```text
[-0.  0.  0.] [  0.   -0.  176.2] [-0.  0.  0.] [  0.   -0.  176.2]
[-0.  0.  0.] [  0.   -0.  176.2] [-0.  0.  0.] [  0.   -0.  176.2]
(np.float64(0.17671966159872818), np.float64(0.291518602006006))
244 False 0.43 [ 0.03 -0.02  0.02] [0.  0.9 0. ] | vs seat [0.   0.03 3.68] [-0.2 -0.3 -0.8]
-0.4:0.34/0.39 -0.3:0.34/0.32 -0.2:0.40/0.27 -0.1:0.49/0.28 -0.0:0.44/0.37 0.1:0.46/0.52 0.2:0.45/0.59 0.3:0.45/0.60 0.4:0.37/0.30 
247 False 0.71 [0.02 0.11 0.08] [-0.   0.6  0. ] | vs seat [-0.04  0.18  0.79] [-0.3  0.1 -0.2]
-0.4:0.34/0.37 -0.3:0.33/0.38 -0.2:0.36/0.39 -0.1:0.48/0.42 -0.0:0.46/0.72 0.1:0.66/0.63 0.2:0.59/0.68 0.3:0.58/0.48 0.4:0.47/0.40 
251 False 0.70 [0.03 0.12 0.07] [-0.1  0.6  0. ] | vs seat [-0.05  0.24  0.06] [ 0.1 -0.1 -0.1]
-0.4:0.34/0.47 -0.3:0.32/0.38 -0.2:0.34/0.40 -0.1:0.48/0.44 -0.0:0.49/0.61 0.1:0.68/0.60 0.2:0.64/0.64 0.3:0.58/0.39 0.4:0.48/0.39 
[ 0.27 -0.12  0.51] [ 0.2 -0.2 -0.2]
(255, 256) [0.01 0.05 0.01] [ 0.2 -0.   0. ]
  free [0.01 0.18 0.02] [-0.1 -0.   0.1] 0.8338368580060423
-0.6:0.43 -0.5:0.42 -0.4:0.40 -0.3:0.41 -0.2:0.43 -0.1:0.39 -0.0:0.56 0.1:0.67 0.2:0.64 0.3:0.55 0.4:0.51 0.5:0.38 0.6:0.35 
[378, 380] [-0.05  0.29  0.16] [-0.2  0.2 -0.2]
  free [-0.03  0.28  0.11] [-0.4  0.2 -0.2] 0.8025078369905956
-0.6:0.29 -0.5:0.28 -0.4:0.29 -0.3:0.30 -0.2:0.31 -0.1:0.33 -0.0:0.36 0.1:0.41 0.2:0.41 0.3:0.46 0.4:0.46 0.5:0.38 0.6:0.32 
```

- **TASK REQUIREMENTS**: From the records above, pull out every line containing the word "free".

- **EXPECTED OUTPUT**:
  free [0.01 0.18 0.02] [-0.1 -0.   0.1] 0.8338368580060423
  free [-0.03  0.28  0.11] [-0.4  0.2 -0.2] 0.8025078369905956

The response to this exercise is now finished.